社会史方面的研究绝大部分还有待进行,尽管早就拥有了一些基础。例如移民史,最近做得最好的是狄克·霍尔德(Dirk Hoerder)。作为一个特殊领域,我们可以提及关于“黑色大西洋”的著述,即关于非洲、欧洲、美洲的大西洋海岸地区相互之间通过移民、奴隶贸易与其他关系建立的多种多样的相互交织关系。还可以提及的有散居史研究,如华人以及他们在东南亚、非洲与北美的经济活动的历史。犹太人的历史是最经典的跨民族现象。另外还有初步的对工人史以及工人运动的全球性研究,例如阿姆斯特丹市的马赛尔·凡·德·林登(Marcel van der Linden)的研究工作。我们还应该想起生活在鲁尔地区的波兰人的历史,这是一个长期以来仔细研究过的纠结史的例子。最后,我们还不能放弃广泛的文明比较研究,例如借助于一个经过反思的、以韦伯为先驱的现代化概念。但是这样的比较研究不适合于博士论文,而是适合于进入成熟年龄段的历史社会学家:例如埃森斯塔德(S.N.Eisen— stadt),迈克尔·曼(Michael Mann)以及比甬·维特洛克(Bjoern Wittrock)。而此类的比较研究几乎会自动地引发一些条件反射式的指责,说他们抱有欧洲中心论以及西方人的偏见。

但我们不应该因此畏缩不前。相反,我们应该严格地在史实上研究后殖民研究精神坚持者很愿意提出的问题,即西方国家殖民与帝国扩张对于这些国家本身有什么反作用的问题。至今为止,这些研究并未导致全球史视角下的“欧洲的边缘化”。而对于德国来说,这个问题的研究的收获似乎远不及英国、法国以及其他真正的殖民国家。

社会史研究可以给全球史学家提供许多东西:尤其是冷静的史实研究(作为反空想的平衡物)以及原因分析,后者在全球史讨论中奇怪地常常处于靠后位置,或许是因为(如果重视它的话)它会把人们的目光引向相关社会的内部。

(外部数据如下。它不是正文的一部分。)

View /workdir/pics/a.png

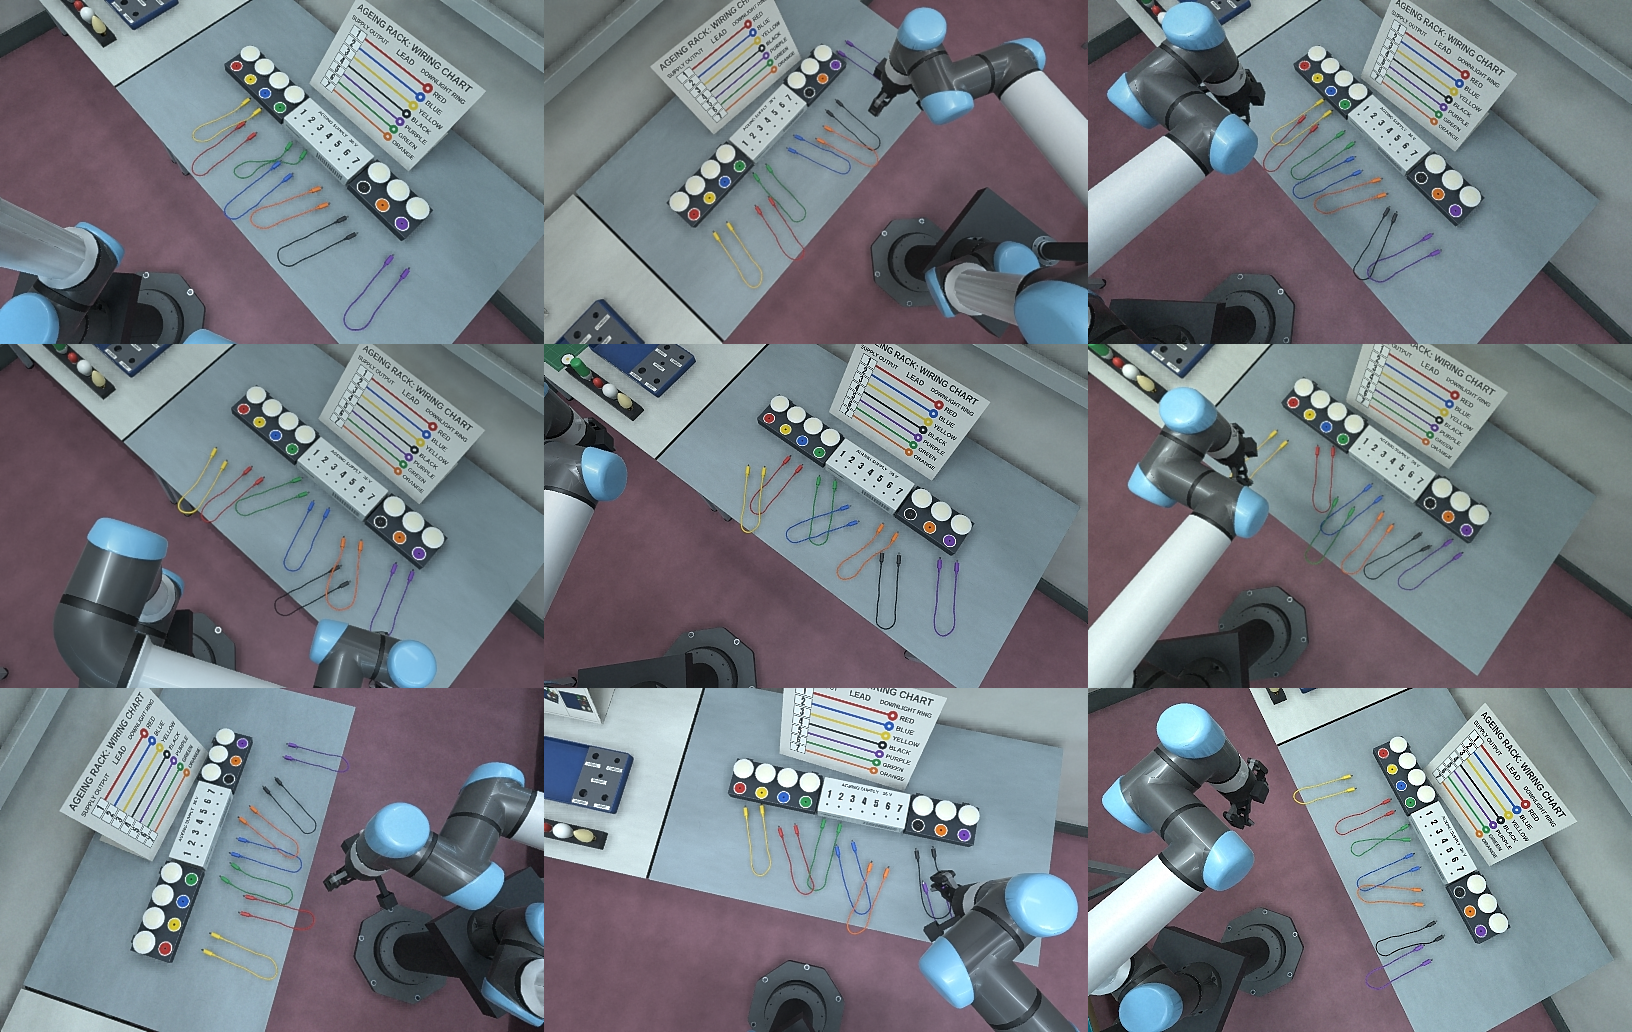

因为,如果人们要理解全球化的动力与载体,理解跨民族伸展的动机与能量,那么人们首先必须关注相关国家内部的经历与期望、社会化进程与社会冲突、利益与格局、行动个人与集体,而且主要在大都市,而不是在边远地区。另一方面,必须承认,交织进程一旦被启动,本身会产生新的动力。这一点,在几十年来关于帝国与帝国主义的形成的研究上,得到范式性的探讨。

反过来,对全球史研究的开放,尽管很难,也能够给社会史研究带来新的机遇:在史实上,作为对社会史基本概念的批评;大概也就因果分析而言也能带来新的机遇,因为它能迫使社会史学者,用对外部因素、广泛的交织、跨民族冲突与共生关系的关注来补充他们在社会内部动力范畴内作出的习惯解释。今天,人们已经不能对国内政治研究专题的普遍优先性坚信不疑,但跨民族性视觉的优先性更没有理由。将两者恰到好处地结合起来,同时明确地追究关于原因与后果的问题,这才是关键。